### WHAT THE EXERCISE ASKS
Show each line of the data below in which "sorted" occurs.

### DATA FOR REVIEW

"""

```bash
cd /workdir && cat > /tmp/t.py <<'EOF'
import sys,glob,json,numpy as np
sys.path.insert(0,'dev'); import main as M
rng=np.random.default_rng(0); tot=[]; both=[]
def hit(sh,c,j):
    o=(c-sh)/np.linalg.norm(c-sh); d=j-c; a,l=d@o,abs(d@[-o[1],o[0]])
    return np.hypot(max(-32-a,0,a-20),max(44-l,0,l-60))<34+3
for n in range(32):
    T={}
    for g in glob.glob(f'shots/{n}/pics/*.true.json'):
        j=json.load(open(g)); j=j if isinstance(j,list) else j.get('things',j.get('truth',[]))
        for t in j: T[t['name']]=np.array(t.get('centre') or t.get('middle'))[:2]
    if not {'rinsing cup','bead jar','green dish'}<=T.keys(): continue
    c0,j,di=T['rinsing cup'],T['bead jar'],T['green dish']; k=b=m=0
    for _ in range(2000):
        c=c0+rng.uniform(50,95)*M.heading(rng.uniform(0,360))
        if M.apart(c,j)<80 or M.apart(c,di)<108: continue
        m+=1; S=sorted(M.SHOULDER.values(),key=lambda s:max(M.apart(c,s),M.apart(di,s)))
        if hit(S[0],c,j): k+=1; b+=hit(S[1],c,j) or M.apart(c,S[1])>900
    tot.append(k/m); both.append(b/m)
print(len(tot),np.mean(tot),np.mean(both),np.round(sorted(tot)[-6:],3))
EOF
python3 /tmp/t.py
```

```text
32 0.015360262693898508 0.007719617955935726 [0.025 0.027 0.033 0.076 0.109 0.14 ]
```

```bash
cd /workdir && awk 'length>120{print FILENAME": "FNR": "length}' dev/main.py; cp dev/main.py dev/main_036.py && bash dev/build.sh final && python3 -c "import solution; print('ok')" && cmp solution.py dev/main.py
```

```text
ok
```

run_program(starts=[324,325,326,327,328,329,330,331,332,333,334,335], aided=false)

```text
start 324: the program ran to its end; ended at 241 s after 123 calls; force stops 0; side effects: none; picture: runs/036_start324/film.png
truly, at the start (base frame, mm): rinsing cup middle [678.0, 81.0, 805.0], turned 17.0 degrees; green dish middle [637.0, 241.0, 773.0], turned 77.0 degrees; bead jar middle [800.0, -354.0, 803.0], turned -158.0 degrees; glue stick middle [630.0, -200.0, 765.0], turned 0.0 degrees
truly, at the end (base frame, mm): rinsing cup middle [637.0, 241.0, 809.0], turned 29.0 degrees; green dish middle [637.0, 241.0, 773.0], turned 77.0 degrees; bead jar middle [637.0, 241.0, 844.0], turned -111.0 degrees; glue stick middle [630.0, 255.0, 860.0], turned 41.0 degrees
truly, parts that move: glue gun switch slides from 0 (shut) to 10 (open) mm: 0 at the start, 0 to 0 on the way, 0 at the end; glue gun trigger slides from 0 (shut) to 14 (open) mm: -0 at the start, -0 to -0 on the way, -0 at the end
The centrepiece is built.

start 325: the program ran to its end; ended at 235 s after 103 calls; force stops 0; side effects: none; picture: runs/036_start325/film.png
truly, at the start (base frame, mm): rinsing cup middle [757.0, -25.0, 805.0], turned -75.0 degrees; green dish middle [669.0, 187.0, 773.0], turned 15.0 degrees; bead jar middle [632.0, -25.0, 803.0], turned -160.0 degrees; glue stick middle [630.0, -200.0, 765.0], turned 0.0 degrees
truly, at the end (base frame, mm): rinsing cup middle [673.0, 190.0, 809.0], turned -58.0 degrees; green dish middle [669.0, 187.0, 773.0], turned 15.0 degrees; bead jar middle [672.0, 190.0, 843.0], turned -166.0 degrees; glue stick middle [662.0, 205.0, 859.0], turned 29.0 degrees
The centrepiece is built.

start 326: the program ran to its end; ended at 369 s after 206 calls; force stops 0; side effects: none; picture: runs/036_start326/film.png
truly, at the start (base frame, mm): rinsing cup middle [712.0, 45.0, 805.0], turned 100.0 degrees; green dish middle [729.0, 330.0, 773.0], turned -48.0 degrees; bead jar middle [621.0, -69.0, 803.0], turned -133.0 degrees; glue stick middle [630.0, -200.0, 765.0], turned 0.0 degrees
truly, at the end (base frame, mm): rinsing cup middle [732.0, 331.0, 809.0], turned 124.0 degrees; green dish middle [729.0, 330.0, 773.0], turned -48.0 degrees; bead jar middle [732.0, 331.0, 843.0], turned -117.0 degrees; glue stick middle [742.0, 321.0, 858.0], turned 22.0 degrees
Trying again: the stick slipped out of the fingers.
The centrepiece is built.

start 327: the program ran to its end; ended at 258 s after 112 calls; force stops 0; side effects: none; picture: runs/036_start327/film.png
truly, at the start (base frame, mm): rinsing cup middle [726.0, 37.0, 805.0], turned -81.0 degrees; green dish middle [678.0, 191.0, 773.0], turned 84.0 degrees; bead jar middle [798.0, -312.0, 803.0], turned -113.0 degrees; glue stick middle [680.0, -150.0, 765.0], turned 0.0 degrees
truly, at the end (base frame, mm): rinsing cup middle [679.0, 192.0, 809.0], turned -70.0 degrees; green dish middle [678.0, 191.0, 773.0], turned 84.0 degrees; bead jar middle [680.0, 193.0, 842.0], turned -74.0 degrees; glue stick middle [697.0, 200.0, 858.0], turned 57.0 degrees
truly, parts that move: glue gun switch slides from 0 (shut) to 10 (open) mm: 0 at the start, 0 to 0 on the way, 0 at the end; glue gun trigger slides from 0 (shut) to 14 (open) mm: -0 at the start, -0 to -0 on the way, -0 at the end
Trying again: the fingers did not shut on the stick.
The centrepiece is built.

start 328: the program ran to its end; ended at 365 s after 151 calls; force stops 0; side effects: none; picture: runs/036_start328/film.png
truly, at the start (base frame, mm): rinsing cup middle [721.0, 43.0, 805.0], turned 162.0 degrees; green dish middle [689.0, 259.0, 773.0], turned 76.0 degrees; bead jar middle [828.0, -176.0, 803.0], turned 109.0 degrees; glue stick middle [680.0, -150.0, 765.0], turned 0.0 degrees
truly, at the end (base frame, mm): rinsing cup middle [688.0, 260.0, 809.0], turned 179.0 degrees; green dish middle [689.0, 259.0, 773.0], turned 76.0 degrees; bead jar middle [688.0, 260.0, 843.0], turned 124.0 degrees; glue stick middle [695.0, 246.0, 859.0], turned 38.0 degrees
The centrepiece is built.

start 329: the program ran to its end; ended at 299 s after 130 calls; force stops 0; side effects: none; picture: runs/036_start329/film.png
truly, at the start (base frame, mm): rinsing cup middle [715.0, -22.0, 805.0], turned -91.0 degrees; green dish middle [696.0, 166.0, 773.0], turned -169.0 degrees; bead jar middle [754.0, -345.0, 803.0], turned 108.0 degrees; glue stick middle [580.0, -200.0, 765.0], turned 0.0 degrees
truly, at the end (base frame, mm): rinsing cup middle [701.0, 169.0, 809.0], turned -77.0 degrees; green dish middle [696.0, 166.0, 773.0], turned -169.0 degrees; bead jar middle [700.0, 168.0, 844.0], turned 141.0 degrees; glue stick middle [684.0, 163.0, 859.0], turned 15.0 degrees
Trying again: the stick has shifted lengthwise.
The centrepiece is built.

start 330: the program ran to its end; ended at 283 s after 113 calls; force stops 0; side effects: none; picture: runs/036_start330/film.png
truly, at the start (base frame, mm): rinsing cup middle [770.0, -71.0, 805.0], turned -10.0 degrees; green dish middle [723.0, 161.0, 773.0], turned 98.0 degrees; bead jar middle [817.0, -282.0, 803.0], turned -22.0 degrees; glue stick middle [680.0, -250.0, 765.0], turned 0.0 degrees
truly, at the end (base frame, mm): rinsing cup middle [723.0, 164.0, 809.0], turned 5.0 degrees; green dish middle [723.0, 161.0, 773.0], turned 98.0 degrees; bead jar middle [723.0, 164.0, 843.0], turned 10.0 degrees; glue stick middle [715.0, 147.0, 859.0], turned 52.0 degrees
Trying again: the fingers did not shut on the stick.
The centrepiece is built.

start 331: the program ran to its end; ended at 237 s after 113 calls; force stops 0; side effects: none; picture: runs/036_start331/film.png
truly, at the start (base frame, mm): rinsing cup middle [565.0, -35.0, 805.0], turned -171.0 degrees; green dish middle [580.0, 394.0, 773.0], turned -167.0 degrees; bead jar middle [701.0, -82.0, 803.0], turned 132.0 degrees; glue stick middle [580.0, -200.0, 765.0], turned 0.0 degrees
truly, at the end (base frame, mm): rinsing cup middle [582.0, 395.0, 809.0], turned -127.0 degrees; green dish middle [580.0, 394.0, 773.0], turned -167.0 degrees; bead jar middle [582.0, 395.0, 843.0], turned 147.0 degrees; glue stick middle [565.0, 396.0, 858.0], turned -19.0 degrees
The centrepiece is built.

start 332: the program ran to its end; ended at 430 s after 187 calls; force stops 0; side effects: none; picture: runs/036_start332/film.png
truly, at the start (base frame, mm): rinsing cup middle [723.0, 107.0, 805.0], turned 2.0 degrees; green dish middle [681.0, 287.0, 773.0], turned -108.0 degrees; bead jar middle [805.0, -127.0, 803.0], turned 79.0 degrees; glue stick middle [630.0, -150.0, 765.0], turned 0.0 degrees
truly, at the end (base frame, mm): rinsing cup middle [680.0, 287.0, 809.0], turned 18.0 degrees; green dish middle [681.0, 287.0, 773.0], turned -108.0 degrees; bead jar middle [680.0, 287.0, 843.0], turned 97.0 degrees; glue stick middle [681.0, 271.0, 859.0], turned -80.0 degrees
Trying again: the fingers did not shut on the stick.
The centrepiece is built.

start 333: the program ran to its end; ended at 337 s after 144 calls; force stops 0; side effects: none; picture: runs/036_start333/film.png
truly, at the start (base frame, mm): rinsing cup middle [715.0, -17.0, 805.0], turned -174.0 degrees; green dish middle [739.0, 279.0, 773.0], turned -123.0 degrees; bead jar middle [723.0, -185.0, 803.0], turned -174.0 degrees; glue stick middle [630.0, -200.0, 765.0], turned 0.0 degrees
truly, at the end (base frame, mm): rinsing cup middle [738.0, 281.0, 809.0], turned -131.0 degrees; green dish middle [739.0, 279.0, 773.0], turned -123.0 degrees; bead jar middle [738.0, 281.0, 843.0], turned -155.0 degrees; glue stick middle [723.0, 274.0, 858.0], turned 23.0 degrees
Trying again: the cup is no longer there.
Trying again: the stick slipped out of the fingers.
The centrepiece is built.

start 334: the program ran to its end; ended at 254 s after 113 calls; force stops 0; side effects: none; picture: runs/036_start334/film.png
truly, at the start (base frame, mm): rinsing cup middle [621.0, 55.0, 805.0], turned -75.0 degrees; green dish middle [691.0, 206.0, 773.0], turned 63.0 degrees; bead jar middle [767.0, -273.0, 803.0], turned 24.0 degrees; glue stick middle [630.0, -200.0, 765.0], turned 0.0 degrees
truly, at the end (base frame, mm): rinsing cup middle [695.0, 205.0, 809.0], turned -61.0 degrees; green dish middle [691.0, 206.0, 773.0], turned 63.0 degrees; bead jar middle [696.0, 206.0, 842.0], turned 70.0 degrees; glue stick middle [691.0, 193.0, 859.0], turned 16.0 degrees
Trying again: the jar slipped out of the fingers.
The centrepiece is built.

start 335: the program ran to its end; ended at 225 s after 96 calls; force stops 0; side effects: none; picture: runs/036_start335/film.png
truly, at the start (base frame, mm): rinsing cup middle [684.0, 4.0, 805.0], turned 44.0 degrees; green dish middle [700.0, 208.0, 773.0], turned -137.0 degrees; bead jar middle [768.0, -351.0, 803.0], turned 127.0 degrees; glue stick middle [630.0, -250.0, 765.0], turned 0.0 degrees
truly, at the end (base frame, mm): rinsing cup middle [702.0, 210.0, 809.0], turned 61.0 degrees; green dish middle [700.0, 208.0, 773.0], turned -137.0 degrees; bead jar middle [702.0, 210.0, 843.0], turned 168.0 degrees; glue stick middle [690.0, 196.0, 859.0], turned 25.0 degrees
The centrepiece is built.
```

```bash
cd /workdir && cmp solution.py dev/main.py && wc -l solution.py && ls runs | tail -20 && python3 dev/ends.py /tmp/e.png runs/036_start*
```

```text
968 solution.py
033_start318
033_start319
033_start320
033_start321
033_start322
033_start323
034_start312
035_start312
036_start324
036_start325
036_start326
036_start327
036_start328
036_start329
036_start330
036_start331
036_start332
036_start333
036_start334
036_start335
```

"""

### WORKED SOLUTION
        m+=1; S=sorted(M.SHOULDER.values(),key=lambda s:max(M.apart(c,s),M.apart(di,s)))
print(len(tot),np.mean(tot),np.mean(both),np.round(sorted(tot)[-6:],3))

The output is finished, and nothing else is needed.